More and more, I hear folks saying, “now that we’re back to normal,” or making wishful comments about finally going back to the way things were prior to the COVID-19 pandemic. But things weren’t working for disabled folks prior to the pandemic, and now it seems likely we’ll lose any forward momentum. Fewer events are prioritizing or even including a remote option, telework is no longer an option for many jobs that could be done 100% remotely, outdoor seating at restaurants is vanishing, etc. I worry that, once again, we’ll go back to being the invisible population, and it shouldn’t have to be that way.
All of those changes we were obliged to make during the pandemic—those steps toward better accessibility—didn’t just benefit the disabled. Telework options can help folks who live in sick, disabled bodies as well as caregivers who might need to stay home with a sick child or parent at a moment’s notice. A ramp is necessary for someone using a mobility aid, and also for a parent pushing a stroller, or a biker. A sign language interpreter means that Deaf folks can participate in an event and detracts nothing from the participation of hearing folks. This concept is Universal Design, and it shows that if we consider more people in all aspects of society—rather than only the non-disabled—everyone will benefit.

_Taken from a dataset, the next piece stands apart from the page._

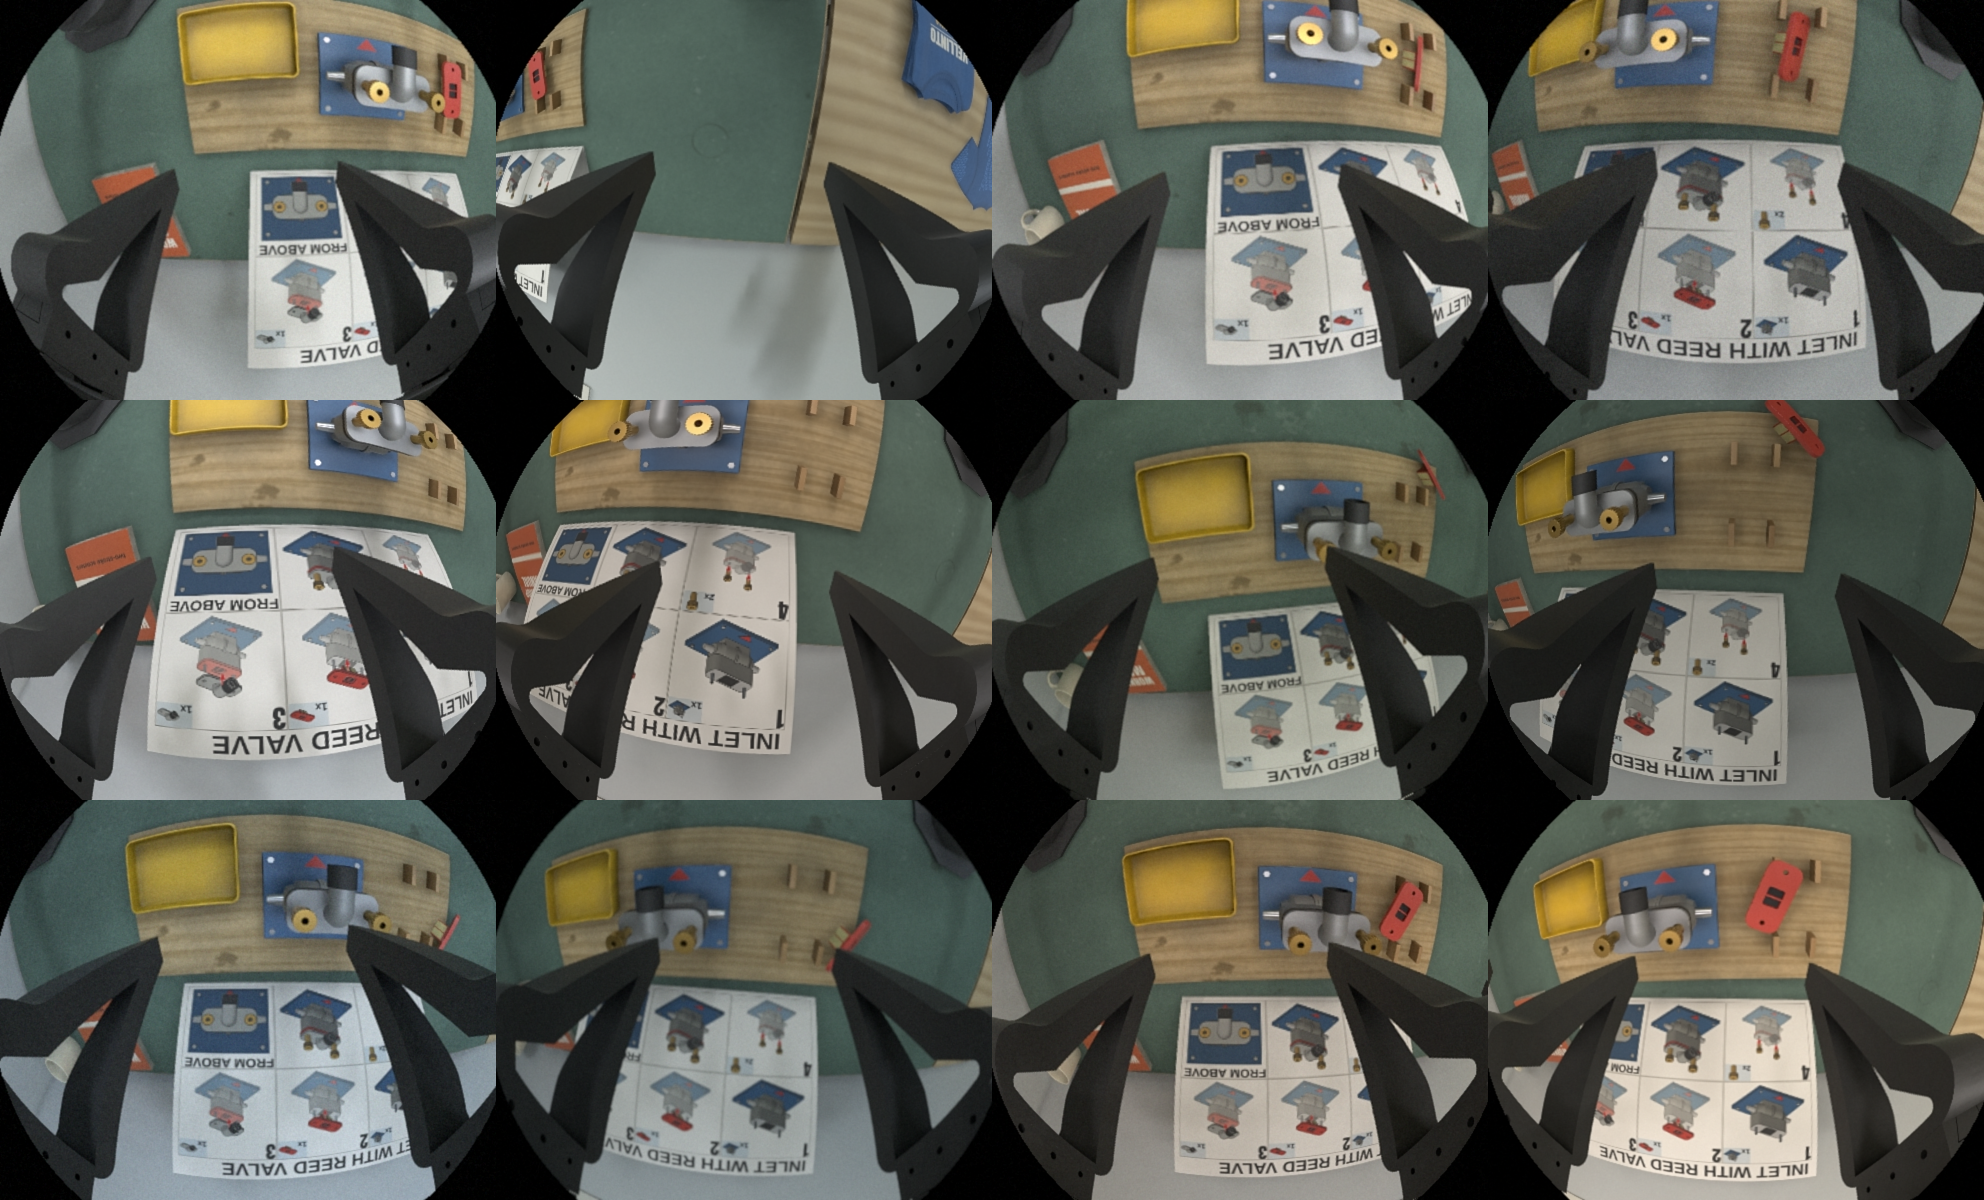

The UW Librarians and Press deserve a fair union contract, and sooner rather than later, UW! And while you’re at it, it’s time to reassess how this campus, community, and broader society approaches accessibility. Let’s take that forward momentum into a more equitable and accessible world. I deserved to be part of the group that day during our strike. My fellow disabled folks deserve to be included, seen, heard, acknowledged, and respected. All the time, in every way. We have taken the road less traveled, the back-alley entrance, the side hallway, the ramp by the dumpsters, and we grow weary of being an afterthought. Our well-being and value cannot be summed up by a checklist of requirements—requirements which often do not consider the functionality of a space, an object, or an event. We’re done waiting. It’s time now for libraries, universities, and the whole world to put the disabled community and accessibility first. Imagine what an inclusive and supportive world that would be for everyone.
Author update: we DID get our contract by the time this was published!